Sementara itu di Desa Rasau Jaya dua di  Patok 50 lahan yang terbakar lebih besar lagi yaitu mencapai panjang 1600 meter dan masuk kedalam satu Km ĺebih. Menurut warga yang sedang bekerja membuat kanal agar api tidak merembet kemana mana, bahwa lahan mulai terbakar tanggal 16 Agustus lalu dan sampai saat ini belum bisa dipadamkan. Panjang selang tidak mampu menjangkau sampai ketitiik api.
Upaya kepolisian bersama TNI dan Manggala Agni berupaya memadamkan, namun karena lahan yang terbakàr lahan gambut, sehingga api sulit dipadamkan. Selang yang ada tidak mampu menjangkau sampai sasaran.

Kabiď Humas Polda Kalbar Kombes Pol Drs. SUHADI SW.M.Si mengungkapkan bahwa sulitnya memadamkan api dilokasi lahan yang terbakar di Desa Rasau Jaya Dua karena ketebalan  gambut  mencapai 4 meter, sehingga memerlukan waktu untuk memadamkannya.
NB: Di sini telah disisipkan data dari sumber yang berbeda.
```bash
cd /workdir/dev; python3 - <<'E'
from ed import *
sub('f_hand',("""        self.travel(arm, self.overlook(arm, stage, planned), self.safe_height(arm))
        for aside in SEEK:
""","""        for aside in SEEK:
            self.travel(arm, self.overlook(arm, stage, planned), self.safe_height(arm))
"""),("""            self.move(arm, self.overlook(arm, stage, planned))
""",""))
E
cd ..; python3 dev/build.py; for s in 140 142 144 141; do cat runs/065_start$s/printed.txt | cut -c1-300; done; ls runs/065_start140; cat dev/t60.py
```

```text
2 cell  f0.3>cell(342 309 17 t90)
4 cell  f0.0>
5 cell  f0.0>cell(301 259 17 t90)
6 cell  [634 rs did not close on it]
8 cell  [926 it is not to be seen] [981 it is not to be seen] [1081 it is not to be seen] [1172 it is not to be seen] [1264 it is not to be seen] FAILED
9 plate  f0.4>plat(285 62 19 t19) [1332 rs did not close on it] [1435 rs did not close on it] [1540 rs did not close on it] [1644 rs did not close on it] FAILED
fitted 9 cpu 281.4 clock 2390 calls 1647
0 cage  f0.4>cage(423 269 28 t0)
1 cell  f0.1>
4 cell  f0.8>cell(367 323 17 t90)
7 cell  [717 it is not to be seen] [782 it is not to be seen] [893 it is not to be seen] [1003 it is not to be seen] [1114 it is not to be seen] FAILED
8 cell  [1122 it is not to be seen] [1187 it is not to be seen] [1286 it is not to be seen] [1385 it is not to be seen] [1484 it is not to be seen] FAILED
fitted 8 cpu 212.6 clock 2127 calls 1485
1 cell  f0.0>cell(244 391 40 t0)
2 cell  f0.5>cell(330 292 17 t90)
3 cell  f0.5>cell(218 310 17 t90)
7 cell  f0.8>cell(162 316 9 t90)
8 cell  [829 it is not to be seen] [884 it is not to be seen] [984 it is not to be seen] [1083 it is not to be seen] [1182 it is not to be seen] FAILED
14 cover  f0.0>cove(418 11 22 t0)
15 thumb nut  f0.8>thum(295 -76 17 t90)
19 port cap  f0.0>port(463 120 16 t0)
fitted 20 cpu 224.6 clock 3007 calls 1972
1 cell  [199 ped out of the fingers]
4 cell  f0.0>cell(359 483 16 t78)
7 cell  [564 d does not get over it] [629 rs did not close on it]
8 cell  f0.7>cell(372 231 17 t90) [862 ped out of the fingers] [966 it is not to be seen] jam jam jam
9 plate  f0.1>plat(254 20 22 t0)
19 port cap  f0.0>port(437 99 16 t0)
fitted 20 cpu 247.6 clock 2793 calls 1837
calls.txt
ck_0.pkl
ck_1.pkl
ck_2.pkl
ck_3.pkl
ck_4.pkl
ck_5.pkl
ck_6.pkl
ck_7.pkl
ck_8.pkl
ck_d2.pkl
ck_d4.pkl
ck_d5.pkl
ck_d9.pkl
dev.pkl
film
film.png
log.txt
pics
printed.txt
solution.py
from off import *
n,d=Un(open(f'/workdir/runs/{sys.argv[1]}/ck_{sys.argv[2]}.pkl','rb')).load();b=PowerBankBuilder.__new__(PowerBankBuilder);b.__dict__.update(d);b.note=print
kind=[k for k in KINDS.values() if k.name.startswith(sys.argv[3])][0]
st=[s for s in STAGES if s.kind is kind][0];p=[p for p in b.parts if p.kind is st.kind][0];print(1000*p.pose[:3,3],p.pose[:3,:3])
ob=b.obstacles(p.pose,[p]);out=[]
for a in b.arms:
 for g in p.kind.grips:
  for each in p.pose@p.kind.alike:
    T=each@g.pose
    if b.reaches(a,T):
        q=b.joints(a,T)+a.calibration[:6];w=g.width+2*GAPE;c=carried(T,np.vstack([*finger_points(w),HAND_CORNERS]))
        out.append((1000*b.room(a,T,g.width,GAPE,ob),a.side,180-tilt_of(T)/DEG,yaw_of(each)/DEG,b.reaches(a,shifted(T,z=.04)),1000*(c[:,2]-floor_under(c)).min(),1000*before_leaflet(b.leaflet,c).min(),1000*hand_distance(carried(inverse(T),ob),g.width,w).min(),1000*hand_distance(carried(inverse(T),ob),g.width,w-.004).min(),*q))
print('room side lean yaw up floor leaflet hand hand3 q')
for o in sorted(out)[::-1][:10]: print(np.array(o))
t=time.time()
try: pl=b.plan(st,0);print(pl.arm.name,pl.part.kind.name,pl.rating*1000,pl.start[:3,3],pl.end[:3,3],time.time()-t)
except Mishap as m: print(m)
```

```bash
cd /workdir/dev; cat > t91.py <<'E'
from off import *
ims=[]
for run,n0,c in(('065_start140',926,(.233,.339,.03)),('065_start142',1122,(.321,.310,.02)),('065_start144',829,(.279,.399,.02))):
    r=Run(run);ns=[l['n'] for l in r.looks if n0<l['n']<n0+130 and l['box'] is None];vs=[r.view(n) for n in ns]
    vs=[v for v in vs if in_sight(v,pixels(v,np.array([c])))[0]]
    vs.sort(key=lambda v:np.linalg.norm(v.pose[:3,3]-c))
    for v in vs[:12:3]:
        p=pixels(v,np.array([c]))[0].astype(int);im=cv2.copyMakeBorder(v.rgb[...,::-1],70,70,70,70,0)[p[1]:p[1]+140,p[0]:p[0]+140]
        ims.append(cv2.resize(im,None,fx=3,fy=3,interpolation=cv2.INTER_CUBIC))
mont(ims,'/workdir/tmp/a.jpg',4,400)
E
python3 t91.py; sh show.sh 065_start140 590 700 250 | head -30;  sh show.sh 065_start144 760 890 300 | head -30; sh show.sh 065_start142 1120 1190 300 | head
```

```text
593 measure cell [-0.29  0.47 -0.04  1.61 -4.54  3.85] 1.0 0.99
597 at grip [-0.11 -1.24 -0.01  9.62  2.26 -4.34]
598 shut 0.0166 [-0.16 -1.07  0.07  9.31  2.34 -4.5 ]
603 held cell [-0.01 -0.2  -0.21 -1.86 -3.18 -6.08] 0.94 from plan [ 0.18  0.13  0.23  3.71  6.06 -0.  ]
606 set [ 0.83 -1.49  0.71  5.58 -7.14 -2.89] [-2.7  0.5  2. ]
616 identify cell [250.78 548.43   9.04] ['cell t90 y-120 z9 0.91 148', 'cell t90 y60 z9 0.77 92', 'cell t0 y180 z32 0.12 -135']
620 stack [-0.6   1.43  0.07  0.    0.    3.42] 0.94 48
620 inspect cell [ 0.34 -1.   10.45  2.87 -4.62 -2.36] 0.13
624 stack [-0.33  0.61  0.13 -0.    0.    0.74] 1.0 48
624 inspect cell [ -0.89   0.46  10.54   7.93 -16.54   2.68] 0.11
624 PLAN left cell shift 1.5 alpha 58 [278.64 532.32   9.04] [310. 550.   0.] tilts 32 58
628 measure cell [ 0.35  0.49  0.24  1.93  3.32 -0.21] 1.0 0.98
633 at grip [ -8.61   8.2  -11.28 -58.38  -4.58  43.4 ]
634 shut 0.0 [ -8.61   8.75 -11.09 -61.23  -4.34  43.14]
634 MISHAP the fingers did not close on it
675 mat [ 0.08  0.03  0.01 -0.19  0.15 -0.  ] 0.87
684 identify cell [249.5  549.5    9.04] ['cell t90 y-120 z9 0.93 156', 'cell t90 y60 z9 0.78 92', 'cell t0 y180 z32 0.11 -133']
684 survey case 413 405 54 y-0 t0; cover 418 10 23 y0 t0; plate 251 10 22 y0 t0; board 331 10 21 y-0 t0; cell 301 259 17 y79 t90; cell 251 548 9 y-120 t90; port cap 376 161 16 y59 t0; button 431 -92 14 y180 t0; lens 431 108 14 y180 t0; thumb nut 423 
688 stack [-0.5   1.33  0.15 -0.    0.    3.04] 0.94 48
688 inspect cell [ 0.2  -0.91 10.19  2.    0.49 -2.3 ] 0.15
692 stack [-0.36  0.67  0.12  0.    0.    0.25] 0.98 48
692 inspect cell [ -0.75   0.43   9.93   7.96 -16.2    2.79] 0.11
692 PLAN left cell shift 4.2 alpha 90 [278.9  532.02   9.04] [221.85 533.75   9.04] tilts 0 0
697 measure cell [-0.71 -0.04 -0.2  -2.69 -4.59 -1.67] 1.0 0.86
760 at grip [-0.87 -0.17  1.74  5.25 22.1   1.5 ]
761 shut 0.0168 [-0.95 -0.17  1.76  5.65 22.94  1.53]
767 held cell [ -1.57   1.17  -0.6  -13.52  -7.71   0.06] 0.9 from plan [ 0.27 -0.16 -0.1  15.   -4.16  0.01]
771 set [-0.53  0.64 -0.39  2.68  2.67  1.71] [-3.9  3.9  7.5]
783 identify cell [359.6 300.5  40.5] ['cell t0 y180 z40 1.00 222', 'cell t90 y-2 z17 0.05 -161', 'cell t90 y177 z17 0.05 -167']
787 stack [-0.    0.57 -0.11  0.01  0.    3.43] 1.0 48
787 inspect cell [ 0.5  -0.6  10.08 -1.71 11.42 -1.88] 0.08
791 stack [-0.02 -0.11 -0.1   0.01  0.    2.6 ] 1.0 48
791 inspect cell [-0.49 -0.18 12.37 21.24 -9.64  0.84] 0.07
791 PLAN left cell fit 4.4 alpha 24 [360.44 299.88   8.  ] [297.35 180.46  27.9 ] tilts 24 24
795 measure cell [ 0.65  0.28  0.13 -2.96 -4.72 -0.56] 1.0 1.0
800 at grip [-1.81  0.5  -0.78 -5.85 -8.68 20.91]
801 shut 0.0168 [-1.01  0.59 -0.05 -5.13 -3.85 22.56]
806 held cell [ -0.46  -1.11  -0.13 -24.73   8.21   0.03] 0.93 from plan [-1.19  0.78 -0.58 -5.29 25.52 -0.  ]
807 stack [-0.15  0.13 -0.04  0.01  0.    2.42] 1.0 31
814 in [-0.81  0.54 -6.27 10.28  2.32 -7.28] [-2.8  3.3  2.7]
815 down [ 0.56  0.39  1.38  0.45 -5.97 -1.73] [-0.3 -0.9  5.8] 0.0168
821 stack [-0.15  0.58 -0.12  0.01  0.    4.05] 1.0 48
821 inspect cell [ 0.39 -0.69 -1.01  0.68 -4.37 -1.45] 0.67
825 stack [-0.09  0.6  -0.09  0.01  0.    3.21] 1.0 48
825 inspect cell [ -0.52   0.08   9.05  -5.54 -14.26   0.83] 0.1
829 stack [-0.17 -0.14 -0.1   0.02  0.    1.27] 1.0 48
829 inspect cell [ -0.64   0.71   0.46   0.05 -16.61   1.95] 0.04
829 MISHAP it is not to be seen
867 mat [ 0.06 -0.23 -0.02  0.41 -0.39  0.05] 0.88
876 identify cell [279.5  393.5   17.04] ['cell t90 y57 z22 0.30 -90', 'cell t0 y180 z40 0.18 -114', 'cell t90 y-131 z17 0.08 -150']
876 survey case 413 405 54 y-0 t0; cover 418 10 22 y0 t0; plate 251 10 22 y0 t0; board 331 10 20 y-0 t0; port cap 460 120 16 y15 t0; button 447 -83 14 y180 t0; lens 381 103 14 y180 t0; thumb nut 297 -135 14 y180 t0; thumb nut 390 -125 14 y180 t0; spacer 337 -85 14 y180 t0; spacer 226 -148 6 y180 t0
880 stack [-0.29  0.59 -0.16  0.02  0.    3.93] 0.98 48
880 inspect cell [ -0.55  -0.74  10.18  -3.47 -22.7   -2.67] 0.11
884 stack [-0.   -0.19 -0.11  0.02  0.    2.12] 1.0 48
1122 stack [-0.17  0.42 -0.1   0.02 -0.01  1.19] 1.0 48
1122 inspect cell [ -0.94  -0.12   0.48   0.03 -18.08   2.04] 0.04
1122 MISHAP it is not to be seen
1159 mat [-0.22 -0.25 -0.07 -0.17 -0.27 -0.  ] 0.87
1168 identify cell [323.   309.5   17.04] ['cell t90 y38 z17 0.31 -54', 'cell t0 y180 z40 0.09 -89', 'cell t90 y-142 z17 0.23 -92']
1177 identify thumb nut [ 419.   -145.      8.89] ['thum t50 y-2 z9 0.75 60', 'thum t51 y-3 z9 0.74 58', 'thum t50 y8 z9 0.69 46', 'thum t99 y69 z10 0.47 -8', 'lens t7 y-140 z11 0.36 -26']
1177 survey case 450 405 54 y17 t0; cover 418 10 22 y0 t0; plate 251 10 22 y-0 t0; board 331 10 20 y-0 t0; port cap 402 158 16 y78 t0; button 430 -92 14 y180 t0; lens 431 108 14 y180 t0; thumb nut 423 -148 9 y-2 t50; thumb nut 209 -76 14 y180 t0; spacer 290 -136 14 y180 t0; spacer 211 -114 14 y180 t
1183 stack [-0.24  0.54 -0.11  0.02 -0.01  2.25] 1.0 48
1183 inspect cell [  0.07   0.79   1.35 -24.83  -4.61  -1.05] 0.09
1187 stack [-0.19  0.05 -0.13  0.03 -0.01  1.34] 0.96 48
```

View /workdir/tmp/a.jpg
Hasil dari pembakaran tersebut banyaknya asap yang dikeluarkan.
Kabid Humas berterima kasih kepada pihak perusahaan didekat lokasi kebakaran yang telah peduli terhadap permasalahan yang dihadapi warga disekitar kebun. Upaya perusahaan melalui pengerahan alat berat untuk membuat kanal disekitat kebun agar api tidak merambat kemana mana. Berkat kerja keras petugas dilapangan hari ini titik hotspot hanya ada 69. Sementara itu pada tanggal yang sama  tahun lalu titik hotspot mencapai 170.  Untuk menekan titik hotspot tentunya perlu keikut sertaan semua pihak, agar tugas yang berat terasa ringan. ( PNC SW ).